The survivor in a joint tenancy takes the property of the deceased joint tenant subject to claims of judgments, creditors or lienors with the exception of Federal and New York Estate Taxes explained above.
It is important to understand the differences between joint tenancies and tenancies by the entirety. A tenancy by the entirety is created when there is a conveyance to a husband and wife. Because the outstanding feature of both joint tenancy and tenancy by the entirety is often thought of simply as a joint tenancy for married couples. There is however, one fundamental difference between the two types of interest.
In a joint tenancy, each tenant’s share can be conveyed by either tenant thereby terminating the survivorship right of the other tenant. In a tenancy by the entirety, the conveyance by one tenant cannot affect the survivorship rights of the other.
For title purposes, in a tenancy by the entirety or joint tenancy wherein the surviving tenant is transferring title to a third party for full and adequate consideration, the lien of New York Estate Tax and Federal Estate Tax do not affect the real property, as it is deemed that the estate tax lien instead attaches to the proceeds of the sale and not to the real property as found in Section 6324(a)(2) of the Internal Revenue code regarding Federal Estate Taxes and Section 975(e) of the New York State Tax Law regarding New York Estate Taxes. Estate tax liens are unique as they arise immediately upon the death of the decedent without the taxing authority having to take additional steps.
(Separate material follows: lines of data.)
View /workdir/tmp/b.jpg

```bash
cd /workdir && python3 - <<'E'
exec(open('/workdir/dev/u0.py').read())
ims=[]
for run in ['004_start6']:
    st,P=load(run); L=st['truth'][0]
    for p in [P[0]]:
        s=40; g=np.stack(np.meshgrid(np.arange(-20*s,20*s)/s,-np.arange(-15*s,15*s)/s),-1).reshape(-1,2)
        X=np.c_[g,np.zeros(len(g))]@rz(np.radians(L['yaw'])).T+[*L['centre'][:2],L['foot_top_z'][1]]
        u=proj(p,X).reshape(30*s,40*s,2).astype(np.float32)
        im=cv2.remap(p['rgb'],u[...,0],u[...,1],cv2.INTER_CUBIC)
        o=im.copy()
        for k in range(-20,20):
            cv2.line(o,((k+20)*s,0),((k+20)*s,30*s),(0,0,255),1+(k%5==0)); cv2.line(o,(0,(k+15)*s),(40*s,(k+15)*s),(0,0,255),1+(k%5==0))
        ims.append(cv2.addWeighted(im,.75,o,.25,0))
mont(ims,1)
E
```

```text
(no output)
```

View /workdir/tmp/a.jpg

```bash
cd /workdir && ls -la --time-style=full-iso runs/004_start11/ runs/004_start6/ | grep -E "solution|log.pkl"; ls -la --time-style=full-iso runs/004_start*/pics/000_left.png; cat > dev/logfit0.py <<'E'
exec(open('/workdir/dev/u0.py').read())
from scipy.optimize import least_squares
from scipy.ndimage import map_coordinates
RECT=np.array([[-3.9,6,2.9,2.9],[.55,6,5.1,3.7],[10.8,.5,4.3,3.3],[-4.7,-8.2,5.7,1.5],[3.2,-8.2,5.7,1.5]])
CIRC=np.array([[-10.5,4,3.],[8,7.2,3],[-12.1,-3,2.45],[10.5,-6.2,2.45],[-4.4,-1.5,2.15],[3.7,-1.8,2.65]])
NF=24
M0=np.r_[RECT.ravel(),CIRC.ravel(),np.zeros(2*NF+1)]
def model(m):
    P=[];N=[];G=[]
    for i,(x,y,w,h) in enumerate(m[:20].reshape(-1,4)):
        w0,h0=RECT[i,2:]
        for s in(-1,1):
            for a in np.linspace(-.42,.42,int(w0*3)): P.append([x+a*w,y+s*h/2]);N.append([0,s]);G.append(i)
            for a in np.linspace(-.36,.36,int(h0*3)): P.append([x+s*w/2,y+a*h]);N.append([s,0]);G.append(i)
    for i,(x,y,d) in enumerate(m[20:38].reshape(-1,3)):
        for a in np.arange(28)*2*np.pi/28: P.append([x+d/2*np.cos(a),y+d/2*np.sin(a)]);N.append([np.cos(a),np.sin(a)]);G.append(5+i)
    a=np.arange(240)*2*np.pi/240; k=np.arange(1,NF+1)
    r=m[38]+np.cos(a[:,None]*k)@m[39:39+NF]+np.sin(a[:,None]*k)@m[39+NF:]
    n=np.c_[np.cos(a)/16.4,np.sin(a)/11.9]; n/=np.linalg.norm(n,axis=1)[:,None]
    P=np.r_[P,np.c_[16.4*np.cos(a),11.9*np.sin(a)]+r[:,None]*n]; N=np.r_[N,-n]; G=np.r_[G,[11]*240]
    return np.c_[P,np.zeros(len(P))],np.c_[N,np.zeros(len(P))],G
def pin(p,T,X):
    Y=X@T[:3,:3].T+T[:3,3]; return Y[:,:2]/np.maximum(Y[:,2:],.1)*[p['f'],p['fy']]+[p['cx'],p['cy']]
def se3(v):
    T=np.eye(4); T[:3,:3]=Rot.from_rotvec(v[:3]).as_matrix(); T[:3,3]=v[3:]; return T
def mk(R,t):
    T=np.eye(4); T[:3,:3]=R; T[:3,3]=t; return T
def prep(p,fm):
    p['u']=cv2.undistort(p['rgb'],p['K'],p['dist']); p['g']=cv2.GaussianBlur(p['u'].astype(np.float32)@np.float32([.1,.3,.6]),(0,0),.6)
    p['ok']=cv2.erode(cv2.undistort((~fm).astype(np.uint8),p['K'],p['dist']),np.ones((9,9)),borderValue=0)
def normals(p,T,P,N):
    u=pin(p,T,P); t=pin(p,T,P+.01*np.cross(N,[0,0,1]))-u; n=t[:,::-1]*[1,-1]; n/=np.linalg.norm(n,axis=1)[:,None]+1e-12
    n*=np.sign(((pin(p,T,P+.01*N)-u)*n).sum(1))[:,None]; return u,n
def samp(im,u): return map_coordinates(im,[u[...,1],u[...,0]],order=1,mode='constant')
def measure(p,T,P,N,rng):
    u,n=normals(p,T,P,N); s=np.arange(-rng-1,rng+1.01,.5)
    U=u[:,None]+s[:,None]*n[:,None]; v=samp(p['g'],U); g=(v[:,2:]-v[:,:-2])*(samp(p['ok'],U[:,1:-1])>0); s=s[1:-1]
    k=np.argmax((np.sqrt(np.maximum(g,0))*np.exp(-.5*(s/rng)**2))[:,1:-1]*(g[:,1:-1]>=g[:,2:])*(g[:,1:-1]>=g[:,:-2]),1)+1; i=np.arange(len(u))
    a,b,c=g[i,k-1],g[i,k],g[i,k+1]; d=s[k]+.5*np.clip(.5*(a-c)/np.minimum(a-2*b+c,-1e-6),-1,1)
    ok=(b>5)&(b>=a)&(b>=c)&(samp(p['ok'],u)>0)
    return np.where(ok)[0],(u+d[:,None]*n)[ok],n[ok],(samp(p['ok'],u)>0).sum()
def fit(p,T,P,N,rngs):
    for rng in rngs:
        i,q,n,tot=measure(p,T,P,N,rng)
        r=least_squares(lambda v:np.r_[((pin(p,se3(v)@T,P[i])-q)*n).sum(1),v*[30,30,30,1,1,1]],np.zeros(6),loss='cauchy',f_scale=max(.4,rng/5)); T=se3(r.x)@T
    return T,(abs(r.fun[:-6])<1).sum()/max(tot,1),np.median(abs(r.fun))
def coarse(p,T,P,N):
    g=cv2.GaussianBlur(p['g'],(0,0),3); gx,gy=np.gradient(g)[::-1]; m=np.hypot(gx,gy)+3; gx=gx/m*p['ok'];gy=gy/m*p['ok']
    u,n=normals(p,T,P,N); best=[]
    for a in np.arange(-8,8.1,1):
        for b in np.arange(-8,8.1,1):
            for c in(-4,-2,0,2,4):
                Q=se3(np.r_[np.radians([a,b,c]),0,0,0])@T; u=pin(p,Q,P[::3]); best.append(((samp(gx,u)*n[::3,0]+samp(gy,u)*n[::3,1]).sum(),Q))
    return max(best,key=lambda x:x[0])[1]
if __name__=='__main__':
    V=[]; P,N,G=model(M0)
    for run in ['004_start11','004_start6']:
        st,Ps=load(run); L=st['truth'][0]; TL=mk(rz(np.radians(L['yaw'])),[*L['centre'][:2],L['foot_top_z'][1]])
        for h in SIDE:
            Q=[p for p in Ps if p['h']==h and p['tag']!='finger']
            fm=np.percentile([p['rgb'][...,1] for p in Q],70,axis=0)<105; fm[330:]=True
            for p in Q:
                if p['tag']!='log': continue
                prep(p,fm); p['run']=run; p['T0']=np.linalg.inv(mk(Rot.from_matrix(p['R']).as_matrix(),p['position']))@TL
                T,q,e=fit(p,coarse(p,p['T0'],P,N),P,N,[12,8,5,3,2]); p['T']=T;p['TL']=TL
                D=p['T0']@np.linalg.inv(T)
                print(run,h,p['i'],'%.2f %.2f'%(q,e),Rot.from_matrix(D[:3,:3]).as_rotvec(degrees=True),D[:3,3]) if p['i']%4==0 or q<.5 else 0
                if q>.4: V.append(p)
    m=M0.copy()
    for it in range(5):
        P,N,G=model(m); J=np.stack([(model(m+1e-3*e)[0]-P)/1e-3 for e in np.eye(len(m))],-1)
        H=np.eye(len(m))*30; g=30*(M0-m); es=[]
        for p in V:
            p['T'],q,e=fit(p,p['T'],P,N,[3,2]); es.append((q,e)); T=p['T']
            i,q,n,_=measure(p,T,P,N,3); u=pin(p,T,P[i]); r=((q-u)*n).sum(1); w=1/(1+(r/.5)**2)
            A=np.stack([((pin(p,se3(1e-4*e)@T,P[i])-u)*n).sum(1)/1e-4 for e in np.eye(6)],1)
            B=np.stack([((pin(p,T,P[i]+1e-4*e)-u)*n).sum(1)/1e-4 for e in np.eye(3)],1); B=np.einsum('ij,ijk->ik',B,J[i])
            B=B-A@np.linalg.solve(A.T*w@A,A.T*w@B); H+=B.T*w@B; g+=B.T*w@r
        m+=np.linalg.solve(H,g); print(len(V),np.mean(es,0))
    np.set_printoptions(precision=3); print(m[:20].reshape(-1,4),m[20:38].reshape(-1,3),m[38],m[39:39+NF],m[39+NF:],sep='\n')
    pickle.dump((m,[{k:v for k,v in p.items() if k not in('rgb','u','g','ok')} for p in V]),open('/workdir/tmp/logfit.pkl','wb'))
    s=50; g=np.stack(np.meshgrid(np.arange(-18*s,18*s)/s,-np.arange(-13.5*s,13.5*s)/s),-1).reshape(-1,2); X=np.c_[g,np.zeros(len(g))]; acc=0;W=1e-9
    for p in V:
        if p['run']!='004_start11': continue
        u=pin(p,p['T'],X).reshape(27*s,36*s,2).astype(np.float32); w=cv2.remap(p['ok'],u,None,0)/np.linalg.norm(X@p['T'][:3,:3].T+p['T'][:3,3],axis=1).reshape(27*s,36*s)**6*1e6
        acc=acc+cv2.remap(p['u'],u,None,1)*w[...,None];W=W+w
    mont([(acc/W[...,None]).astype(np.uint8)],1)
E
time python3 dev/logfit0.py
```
In the title industry, we are accustomed to the notion that in order to create a lien affecting real property, the creditor/lienor must file the lien/judgment in the county where the real property is located.
Whenever there is a death in the chain of title, disposing of the potential estate tax lien is critical to enable the title company to insure clean title. Federal Estate Tax Liens can be disregarded if death occurred more than ten years from the present and New York Estate Tax Liens can be similarly ignored if death occurred more than fifteen years ago since those are the respective lien duration benchmarks.
In cases of small estates and or on a case-by-case basis, the title company may accept affidavits stating that the estate falls under the applicable exclusion amount for the particular year of death.
While each transfer from a decedent's estate should be a practical title matter, generally disposed of by standard underwriting guidelines, each case can present a different and unique situation where heirs at law need to be tracked and identified, and subsequent deceased heirs need their heirs traced to dispose of their interests in the real property.